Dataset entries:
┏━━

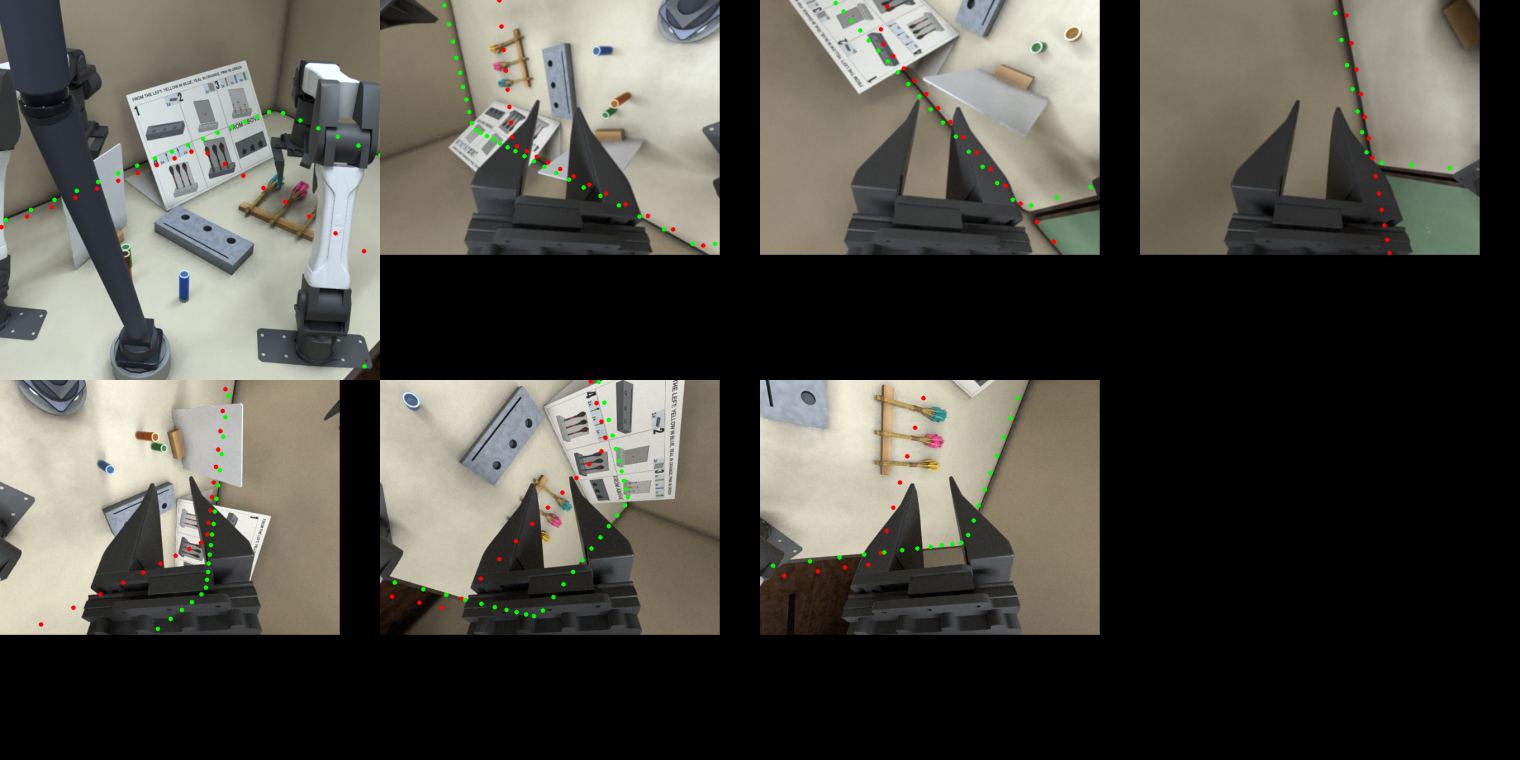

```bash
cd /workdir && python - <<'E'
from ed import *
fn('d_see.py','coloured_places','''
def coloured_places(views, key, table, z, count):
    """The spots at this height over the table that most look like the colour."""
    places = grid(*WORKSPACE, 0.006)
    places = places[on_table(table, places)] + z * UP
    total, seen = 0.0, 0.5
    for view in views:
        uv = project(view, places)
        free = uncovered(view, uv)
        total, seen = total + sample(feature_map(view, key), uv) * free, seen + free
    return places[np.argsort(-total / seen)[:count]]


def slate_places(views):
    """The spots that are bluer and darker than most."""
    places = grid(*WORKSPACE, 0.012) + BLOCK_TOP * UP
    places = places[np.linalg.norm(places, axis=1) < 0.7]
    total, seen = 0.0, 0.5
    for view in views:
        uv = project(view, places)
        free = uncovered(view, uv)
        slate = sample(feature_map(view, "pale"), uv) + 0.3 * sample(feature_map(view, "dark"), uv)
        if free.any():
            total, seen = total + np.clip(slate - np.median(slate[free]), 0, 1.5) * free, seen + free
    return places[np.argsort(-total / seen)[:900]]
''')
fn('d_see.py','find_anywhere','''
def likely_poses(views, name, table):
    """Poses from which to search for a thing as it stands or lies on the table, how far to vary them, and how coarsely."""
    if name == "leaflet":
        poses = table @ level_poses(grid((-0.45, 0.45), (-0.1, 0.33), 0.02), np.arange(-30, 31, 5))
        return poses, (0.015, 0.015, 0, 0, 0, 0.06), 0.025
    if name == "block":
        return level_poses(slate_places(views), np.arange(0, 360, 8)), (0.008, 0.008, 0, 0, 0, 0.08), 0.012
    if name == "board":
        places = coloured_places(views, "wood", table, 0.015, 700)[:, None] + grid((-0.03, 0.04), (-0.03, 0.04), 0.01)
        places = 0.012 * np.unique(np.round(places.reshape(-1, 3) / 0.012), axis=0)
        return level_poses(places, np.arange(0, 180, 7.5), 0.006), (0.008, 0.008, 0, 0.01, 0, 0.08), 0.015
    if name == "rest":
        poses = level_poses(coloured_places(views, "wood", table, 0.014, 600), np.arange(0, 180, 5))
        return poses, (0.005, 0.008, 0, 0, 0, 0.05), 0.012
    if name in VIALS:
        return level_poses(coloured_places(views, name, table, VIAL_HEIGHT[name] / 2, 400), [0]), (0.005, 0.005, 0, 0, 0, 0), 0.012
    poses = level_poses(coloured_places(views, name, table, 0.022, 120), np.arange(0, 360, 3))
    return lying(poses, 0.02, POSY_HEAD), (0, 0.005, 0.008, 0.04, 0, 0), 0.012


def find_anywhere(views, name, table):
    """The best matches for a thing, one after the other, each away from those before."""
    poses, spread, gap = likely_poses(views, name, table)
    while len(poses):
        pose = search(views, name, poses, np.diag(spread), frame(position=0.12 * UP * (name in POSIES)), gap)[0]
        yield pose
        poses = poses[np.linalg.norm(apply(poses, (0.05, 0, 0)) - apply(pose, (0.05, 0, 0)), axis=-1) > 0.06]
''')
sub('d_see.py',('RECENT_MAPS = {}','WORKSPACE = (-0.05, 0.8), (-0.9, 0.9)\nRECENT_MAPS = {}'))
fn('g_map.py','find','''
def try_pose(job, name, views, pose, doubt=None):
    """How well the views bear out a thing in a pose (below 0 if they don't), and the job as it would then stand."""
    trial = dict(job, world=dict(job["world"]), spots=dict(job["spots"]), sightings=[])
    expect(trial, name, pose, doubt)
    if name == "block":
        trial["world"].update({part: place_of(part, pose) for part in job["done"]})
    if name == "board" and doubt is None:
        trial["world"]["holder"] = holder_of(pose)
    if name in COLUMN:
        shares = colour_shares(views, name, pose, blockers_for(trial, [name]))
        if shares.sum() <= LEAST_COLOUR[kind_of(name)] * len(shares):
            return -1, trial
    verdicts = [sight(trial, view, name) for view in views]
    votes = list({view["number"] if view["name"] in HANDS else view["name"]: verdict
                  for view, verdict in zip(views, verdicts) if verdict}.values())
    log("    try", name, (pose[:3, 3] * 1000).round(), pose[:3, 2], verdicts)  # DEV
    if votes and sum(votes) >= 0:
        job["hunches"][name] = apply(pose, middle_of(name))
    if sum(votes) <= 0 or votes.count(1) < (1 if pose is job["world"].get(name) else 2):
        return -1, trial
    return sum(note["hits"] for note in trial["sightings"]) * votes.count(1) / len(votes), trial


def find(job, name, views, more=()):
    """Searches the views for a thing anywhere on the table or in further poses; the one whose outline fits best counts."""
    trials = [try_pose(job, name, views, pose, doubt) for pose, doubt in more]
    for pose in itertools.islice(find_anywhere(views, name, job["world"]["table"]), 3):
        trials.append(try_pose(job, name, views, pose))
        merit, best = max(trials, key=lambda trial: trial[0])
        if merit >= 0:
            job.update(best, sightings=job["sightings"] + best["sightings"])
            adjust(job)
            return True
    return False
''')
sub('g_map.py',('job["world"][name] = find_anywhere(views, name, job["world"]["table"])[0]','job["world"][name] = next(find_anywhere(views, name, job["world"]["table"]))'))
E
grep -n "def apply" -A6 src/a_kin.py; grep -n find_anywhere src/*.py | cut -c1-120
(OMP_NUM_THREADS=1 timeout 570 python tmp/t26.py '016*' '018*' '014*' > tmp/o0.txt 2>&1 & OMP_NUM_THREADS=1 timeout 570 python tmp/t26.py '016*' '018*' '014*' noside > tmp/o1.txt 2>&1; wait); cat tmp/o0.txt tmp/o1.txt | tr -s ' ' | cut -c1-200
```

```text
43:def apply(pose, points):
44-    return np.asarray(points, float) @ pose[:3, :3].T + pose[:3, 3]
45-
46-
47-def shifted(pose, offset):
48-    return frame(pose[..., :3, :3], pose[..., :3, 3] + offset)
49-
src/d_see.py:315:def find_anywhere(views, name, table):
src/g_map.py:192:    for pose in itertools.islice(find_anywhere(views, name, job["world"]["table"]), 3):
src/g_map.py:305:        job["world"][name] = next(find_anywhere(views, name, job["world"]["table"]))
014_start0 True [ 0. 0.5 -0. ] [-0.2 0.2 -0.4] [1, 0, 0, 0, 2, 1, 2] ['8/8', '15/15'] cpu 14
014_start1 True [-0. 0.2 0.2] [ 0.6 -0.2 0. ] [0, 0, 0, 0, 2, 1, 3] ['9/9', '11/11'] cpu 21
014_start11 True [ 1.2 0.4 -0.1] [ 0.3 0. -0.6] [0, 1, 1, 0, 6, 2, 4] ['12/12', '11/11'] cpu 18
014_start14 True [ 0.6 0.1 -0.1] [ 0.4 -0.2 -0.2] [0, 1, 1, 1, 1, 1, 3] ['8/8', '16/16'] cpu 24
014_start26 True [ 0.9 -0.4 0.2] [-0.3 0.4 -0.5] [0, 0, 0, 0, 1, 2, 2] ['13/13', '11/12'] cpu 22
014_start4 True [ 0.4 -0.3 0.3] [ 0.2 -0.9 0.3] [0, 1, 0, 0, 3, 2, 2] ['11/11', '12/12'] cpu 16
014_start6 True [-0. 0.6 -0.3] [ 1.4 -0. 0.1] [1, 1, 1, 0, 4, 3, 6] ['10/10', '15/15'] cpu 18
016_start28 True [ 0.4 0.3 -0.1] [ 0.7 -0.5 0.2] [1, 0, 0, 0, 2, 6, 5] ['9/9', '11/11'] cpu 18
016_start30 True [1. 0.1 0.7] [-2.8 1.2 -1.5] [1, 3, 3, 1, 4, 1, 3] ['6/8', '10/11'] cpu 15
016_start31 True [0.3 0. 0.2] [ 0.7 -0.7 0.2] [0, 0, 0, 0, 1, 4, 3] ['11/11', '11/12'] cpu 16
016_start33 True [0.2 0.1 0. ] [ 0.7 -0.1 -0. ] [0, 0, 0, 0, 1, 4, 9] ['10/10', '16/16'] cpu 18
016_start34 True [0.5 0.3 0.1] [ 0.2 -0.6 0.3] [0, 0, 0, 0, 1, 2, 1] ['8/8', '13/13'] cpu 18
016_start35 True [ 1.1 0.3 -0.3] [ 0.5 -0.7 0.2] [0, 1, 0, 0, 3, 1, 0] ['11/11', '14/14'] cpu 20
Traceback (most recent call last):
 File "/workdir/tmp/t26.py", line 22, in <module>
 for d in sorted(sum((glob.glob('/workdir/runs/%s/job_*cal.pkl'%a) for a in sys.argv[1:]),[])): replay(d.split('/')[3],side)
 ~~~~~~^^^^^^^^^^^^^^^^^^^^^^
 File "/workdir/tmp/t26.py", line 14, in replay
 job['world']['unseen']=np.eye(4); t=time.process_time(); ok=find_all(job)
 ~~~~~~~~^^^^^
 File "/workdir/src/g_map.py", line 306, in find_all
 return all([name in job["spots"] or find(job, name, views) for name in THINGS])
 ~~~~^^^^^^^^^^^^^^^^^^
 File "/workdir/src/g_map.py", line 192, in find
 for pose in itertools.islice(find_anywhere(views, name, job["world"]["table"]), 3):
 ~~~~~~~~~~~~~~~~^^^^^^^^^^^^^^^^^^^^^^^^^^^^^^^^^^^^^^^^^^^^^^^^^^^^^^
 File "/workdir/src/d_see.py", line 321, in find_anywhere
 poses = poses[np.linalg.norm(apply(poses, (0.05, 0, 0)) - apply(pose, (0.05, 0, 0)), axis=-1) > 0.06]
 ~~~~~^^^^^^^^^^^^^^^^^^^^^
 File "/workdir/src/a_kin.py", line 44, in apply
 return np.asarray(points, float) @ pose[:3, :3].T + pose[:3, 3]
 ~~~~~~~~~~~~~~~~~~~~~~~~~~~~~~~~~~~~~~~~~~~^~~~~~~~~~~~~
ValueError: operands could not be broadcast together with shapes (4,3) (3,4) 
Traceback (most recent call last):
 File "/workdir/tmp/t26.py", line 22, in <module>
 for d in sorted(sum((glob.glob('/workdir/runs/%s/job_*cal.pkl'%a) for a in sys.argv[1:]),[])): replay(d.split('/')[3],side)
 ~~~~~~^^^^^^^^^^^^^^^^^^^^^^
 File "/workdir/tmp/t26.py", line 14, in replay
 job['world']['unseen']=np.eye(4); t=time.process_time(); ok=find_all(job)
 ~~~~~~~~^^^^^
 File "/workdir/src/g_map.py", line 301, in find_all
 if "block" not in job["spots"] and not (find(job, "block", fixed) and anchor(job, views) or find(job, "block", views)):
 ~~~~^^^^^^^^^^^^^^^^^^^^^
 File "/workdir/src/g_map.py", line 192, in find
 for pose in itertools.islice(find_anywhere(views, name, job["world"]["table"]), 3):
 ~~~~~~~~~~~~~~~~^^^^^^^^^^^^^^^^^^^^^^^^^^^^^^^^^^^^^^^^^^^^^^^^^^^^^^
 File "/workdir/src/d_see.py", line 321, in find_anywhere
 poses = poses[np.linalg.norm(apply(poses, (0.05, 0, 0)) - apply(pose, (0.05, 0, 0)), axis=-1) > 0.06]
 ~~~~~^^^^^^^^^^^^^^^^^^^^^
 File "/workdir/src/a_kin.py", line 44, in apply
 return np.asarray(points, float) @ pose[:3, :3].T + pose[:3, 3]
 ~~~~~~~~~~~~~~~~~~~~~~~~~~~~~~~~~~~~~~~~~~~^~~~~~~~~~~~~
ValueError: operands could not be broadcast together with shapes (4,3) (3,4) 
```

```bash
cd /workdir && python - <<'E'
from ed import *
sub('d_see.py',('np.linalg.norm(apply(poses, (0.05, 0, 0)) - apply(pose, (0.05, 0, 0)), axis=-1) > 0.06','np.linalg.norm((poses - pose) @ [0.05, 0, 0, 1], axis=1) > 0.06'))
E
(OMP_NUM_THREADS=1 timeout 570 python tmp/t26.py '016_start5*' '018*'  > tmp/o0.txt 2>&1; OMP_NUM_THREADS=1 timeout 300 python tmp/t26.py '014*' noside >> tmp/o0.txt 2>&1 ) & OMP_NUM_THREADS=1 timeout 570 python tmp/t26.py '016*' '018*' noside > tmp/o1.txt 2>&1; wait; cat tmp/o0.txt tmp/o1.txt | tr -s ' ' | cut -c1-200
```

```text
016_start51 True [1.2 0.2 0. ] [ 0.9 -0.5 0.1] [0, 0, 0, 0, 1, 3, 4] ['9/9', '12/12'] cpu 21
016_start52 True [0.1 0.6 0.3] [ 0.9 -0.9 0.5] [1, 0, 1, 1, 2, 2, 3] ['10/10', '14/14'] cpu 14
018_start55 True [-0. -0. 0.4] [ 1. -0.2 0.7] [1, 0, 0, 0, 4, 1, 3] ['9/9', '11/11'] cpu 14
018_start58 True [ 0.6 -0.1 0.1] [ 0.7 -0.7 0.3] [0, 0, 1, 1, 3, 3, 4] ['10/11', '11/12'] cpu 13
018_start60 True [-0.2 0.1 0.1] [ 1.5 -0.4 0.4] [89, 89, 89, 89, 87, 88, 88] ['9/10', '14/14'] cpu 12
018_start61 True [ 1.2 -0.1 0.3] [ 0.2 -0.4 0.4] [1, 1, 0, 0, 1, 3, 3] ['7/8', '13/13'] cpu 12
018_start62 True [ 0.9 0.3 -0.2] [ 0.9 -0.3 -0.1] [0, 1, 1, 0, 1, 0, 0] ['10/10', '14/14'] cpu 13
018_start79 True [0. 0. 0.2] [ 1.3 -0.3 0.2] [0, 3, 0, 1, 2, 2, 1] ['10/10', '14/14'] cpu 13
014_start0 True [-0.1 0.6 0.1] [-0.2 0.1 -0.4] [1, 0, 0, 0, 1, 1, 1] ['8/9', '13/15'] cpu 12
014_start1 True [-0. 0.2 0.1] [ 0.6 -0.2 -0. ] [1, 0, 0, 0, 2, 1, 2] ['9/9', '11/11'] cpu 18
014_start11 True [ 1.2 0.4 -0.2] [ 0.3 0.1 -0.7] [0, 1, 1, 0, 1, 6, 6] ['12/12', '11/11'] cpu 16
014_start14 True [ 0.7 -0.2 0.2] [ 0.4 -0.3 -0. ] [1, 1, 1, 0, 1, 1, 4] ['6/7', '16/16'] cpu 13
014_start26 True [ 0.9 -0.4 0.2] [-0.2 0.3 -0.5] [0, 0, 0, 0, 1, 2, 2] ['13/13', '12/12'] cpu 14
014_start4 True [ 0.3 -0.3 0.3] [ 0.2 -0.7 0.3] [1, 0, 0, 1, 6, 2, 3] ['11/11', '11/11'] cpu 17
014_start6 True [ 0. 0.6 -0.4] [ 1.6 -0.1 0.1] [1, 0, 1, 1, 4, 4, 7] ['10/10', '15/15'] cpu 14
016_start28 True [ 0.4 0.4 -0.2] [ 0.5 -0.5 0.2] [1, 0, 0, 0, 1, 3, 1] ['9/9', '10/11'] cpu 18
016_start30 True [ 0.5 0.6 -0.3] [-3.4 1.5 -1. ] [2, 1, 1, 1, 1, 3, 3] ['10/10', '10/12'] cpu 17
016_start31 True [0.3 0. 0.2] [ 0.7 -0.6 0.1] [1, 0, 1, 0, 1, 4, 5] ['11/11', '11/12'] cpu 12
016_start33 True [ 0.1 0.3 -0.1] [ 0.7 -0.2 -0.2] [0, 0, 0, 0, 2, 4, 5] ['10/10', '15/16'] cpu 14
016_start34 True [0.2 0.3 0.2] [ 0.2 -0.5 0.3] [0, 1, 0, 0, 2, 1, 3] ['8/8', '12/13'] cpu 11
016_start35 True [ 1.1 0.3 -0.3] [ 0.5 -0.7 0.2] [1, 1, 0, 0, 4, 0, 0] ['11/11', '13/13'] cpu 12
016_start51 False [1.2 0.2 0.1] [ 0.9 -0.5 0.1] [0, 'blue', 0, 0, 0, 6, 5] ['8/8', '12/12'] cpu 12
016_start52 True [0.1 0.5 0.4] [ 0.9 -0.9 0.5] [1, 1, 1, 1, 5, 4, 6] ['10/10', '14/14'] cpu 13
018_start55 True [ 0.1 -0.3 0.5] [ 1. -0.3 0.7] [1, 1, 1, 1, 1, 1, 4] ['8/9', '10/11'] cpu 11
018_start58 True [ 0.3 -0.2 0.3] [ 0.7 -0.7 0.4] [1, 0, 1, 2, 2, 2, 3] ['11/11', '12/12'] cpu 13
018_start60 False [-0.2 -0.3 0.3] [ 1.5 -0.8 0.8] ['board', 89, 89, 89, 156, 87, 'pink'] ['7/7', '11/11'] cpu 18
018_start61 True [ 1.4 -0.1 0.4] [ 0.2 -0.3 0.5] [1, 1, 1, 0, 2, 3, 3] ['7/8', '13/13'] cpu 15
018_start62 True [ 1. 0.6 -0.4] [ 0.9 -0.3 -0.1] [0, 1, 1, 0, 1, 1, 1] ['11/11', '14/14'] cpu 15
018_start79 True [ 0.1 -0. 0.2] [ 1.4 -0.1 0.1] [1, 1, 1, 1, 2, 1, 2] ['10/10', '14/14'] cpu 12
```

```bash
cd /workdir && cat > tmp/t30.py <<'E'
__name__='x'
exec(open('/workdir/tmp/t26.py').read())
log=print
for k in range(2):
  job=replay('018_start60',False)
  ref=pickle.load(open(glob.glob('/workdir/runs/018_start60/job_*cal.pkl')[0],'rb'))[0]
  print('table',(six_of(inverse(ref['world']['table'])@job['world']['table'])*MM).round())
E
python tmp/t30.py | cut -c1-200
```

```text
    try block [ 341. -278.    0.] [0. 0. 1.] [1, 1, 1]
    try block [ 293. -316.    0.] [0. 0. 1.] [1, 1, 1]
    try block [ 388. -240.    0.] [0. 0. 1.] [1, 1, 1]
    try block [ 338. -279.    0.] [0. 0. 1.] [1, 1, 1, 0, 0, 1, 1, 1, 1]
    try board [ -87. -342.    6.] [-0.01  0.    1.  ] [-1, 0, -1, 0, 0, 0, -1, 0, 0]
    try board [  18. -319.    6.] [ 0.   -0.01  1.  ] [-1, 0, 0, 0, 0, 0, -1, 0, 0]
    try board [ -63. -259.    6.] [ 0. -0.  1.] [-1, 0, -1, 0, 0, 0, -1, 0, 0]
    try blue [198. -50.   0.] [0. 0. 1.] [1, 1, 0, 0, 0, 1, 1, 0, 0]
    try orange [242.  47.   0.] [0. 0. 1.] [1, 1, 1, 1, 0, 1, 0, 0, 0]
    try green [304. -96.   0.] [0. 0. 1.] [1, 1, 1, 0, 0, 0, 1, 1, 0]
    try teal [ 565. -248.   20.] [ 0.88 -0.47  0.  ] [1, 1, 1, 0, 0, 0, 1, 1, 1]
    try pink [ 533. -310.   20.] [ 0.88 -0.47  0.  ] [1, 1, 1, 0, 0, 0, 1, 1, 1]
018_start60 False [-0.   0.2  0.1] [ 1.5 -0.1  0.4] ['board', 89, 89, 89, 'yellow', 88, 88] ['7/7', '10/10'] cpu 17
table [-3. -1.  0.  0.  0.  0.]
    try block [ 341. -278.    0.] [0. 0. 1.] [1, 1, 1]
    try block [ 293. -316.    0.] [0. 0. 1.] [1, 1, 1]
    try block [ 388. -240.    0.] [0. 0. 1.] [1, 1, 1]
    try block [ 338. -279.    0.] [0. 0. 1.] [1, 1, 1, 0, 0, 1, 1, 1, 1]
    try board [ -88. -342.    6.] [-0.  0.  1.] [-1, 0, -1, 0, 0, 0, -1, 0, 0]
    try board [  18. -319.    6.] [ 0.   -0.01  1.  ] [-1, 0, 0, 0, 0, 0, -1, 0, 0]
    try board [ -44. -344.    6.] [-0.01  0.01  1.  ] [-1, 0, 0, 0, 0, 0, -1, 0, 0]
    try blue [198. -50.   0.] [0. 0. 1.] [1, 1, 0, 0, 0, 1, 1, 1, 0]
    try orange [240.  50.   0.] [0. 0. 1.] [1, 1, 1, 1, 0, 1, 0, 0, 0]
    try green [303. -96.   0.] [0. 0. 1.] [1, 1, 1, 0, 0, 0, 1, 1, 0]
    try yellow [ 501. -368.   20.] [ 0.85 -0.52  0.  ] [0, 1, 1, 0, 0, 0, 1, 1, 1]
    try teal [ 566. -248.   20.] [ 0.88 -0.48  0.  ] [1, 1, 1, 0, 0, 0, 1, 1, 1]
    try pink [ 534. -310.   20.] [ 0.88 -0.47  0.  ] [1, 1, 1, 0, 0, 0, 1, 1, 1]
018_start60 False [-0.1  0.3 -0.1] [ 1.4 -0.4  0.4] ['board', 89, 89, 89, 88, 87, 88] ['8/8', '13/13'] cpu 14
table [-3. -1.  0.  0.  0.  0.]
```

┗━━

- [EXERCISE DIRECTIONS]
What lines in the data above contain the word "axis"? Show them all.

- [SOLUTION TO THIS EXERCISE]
    places = places[np.linalg.norm(places, axis=1) < 0.7]
        places = 0.012 * np.unique(np.round(places.reshape(-1, 3) / 0.012), axis=0)
        poses = poses[np.linalg.norm(apply(poses, (0.05, 0, 0)) - apply(pose, (0.05, 0, 0)), axis=-1) > 0.06]
 poses = poses[np.linalg.norm(apply(poses, (0.05, 0, 0)) - apply(pose, (0.05, 0, 0)), axis=-1) > 0.06]
 poses = poses[np.linalg.norm(apply(poses, (0.05, 0, 0)) - apply(pose, (0.05, 0, 0)), axis=-1) > 0.06]
sub('d_see.py',('np.linalg.norm(apply(poses, (0.05, 0, 0)) - apply(pose, (0.05, 0, 0)), axis=-1) > 0.06','np.linalg.norm((poses - pose) @ [0.05, 0, 0, 1], axis=1) > 0.06'))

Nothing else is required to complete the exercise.